Ах, Челгоков, Челгоков! Не так ли ты писал аттестат своей кухарке или горничной, которую твоя жена прогнала за амуры с барином? Но уже пора. Наступает вечер. Мы в поезде. Мелькают мимо нас Фрежюс, Сен-Рафаэль, Канн. И вот уже светят два ниццких маяка. Один в Калифорнии, а другой в Моп-Вогоп. Один вращается, пересекая своим серебряным мечом черное небо, с промежутками в пять секунд, другой выпускает белую электрическую стрелу через каждые три секунды.

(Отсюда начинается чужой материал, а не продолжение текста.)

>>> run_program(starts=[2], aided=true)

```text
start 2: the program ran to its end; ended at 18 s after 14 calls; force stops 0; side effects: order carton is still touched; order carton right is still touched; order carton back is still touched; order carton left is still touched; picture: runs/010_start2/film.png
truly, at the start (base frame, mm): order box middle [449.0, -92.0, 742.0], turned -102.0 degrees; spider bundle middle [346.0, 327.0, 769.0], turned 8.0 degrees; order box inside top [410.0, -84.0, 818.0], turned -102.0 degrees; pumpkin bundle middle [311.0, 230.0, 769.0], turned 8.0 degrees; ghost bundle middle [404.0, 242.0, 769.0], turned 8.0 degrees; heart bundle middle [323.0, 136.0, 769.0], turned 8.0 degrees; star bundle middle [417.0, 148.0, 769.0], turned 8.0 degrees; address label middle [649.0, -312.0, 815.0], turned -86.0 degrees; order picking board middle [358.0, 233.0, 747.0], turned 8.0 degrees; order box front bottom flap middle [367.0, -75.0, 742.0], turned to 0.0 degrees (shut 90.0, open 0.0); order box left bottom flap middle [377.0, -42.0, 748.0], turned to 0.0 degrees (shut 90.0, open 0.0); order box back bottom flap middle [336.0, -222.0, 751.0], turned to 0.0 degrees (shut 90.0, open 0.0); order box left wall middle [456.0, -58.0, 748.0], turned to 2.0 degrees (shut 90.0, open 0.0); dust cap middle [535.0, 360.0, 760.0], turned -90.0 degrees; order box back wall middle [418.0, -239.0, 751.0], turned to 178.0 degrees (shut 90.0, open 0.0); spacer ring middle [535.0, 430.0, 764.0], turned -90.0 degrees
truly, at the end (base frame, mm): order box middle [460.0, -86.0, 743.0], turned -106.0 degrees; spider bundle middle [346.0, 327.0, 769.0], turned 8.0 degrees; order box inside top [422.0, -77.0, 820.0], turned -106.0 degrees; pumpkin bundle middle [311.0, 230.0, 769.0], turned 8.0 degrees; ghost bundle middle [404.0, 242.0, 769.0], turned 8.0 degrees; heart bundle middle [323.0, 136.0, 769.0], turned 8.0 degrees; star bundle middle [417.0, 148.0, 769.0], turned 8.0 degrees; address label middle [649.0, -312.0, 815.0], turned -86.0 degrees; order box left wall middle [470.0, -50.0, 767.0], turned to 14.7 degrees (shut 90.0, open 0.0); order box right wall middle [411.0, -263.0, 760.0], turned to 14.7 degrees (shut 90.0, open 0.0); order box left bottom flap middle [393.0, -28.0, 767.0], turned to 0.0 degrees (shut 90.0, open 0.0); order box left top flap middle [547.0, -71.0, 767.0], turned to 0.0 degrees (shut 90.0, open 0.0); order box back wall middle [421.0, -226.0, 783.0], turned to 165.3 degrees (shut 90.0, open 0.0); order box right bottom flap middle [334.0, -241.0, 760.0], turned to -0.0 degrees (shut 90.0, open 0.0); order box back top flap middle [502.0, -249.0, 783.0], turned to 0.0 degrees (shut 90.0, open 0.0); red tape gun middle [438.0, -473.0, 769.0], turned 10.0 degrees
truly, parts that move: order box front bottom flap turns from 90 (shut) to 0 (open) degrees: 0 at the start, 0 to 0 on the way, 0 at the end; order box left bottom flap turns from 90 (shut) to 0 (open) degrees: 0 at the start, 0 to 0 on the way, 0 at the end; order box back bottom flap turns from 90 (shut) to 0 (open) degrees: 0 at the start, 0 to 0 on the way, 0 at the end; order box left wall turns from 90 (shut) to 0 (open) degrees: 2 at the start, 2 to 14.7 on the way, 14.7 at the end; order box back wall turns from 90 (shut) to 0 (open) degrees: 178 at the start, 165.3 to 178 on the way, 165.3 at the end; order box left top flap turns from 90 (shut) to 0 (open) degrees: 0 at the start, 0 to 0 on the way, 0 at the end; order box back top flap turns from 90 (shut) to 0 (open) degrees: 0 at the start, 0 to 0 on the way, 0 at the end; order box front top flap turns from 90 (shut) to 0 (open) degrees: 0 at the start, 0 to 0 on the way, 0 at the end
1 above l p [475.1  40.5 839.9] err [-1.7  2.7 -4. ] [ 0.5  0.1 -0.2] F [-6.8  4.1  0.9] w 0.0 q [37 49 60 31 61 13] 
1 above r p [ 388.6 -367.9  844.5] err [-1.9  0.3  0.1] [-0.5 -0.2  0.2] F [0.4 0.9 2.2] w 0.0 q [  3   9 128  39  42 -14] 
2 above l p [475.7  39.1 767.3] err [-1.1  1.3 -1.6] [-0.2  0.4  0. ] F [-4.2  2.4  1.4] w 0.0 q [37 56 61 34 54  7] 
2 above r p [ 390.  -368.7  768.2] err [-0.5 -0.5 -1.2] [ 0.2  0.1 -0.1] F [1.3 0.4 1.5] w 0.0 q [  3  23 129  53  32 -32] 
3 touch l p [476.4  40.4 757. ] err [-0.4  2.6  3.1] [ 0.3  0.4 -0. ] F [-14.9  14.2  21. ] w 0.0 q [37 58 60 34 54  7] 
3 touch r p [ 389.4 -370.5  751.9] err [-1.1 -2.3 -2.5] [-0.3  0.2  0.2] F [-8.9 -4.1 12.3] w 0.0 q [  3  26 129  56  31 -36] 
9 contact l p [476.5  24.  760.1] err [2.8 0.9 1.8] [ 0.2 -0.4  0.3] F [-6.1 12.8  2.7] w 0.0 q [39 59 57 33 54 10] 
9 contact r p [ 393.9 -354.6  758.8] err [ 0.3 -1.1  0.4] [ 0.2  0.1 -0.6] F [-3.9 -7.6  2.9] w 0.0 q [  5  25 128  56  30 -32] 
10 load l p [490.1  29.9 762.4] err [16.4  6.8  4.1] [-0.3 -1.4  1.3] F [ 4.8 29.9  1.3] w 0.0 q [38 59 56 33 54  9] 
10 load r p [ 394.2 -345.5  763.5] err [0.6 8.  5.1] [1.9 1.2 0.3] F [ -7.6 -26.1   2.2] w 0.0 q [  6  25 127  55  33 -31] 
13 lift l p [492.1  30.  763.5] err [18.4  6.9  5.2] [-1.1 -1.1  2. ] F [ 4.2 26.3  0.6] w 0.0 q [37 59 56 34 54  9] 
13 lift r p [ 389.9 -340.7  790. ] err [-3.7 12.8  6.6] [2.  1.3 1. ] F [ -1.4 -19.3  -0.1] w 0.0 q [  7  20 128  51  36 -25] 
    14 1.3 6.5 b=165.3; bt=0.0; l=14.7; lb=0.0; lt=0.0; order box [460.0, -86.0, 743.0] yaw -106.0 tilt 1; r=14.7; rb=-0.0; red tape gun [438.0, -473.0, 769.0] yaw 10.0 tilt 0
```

А на другой день вечером мы в Венеции. Сначала кажется немного диким и нелепым, когда выходишь из вокзала и носильщик укладывает твои вещи в черную лодку. К этому впечатлению нужно привыкнуть. На корме стоит, выставив вперед левую ногу, длинный малый и, не вынимая весла из воды, бурлит им воду и гонит лодку. Сворачивая в какой-нибудь узкий водяной переулок, он издает странный гортанный крик, похожий на стон, и две гондолы, почти касаясь одна о другую бортами, беззвучно проплывают мимо, точно два черных встретившихся гроба. И в самом деле: прекрасная Венеция напоминает громадное кладбище с мертвыми, необитаемыми домами, с удивительными развалинами, скрепленными железом, со старыми церквами, которых никто не посещает, кроме праздных путешественников.
На другой день опять гондола и обозрение Венеции при дневном свете. Тут я замечаю, что борта лодки украшены медными изображениями морских коньков. Лошадиная голова и хвост рыбы — это красиво! Впоследствии несколько таких морских лошадей, некогда живших, а теперь засушенных, я купил на площади Святого Марка у надоедливого торгаша. Курьезная, смешная штука величиной не более вершка. Несомненно, что она послужила прообразом для украшения гондолы.